The Human Cognitive and Behavioral Science RFA prioritizes research that produces foundational knowledge about the neurobehavioral differences associated with ASD. These projects are expected to inform or relate to the development and refinement of tools needed for translational efforts, such as biomarkers and outcome measures. Special emphasis is placed on objective, quantitative measures that may be used in conjunction with standardized clinical measures and genomic information to better characterize phenotypic and neurobiological variability within and across individuals with ASD.
Three tracks are offered within this RFA solicitation: Explorer, Expansion and Collaboration. The Explorer track is appropriate for early-stage projects in which establishing feasibility and proof-of-concept are the most relevant outcomes of the grant period. The Expansion track is appropriate for more mature projects with evidence of feasibility and preliminary validity, for which goals such as scalability, generalizability and/or more comprehensive measure validation are now the most relevant translational outcomes. The Collaboration track is appropriate for multi-lab, cross-institutional collaborative projects. Collaborative proposals should be built around transdisciplinary teams tackling a critical issue in the neurobehavioral differences of autism, with clear translational implications. Collaborations among different institutions are strongly encouraged. SFARI will consider funding a limited number of Collaboration proposals. As such, the proposal must provide a strong rationale for how synergies across multiple disciplines will be leveraged.
The Foundation encourages studies that capitalize on approaches that are informed by recent advances in computer vision, machine learning and speech processing, as well as psychophysics and non-invasive neuroscience techniques (e.g., EEG and MRI). SFARI has a strong interest in developmentally focused studies in areas that include, but are not limited to, communicative, social and ritualistic/stereotyped behavior, as well as sensory and motor function. SFARI also recognizes the importance of domains of function, such as attention, learning and memory, and sleep, in influencing core ASD diagnostic domains. While applications may propose laboratory-based measures, the Foundation is especially interested in real-world, scalable and quantitative measures of behavior (e.g., wearable devices and other methods of digital phenotyping).

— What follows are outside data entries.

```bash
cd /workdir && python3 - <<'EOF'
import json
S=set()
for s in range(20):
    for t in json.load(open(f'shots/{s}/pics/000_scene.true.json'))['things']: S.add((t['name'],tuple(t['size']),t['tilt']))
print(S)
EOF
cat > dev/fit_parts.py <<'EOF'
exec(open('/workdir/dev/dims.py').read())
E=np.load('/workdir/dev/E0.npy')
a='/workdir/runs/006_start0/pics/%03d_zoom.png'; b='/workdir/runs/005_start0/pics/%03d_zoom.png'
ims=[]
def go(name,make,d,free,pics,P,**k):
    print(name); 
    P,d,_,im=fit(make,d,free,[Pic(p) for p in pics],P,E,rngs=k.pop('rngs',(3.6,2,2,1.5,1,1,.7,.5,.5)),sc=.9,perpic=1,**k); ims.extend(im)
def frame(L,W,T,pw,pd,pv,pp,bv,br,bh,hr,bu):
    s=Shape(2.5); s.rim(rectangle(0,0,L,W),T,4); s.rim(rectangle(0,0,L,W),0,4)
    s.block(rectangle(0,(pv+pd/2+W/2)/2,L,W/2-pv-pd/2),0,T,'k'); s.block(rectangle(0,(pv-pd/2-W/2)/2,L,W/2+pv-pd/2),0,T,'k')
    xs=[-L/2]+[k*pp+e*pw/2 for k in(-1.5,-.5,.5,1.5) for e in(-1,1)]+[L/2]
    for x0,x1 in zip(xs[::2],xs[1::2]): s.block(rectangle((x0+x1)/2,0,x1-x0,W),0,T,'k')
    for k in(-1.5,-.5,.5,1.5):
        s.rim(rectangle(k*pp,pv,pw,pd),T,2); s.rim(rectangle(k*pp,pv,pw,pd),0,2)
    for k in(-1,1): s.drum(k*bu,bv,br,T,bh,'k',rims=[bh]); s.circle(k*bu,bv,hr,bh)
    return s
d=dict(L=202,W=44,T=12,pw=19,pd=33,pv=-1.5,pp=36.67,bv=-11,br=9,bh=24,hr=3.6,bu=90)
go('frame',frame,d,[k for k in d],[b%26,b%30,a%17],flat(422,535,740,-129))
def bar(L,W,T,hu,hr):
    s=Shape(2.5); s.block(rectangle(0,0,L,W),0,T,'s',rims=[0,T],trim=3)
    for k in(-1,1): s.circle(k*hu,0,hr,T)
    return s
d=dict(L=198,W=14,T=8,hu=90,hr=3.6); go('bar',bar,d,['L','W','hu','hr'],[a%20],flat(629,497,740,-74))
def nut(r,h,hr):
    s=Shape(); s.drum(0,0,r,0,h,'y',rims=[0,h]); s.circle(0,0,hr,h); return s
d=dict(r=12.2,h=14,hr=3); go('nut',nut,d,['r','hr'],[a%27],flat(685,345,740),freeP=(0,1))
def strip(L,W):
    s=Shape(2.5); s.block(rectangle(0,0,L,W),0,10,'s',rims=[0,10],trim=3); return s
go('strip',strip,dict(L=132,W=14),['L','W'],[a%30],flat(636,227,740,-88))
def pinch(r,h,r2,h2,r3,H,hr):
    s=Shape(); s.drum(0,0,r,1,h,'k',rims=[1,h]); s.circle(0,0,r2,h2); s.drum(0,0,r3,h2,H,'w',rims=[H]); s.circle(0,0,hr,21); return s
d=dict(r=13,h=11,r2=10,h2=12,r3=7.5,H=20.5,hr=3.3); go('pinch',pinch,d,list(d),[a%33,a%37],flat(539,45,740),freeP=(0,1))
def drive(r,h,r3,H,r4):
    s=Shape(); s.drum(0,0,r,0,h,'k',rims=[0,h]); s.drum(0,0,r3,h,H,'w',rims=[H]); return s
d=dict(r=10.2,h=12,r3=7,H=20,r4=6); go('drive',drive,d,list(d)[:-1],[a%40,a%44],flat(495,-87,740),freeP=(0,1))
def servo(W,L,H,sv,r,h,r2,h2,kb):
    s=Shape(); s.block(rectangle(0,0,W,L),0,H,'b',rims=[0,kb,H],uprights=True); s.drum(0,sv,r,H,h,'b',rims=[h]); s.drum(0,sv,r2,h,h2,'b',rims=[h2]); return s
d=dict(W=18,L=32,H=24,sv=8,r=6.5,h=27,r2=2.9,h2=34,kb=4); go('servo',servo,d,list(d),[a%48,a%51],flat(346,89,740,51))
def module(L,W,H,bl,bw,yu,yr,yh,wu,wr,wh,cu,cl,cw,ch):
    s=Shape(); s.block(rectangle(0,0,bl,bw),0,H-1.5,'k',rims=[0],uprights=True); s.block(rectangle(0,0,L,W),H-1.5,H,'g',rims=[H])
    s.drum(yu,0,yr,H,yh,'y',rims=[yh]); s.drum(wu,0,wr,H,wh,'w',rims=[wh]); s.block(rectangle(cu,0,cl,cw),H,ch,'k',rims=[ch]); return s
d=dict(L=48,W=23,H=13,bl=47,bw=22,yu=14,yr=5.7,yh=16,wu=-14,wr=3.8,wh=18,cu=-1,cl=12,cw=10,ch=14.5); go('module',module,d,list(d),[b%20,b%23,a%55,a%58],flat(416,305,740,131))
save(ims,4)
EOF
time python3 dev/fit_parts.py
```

The Foundation also encourages proposals that not only quantify specific phenotypes but also may contribute to the development of scalable innovative technologies for improving interventions and supports in humans. Successful applications would include a clear rationale for how the digital technology could be deployed to increase, maintain, or improve quantifiable functional outcomes in individuals with autism; for example, machine learning approaches that could amplify measurable gains from intensive behavioral interventions would be of interest.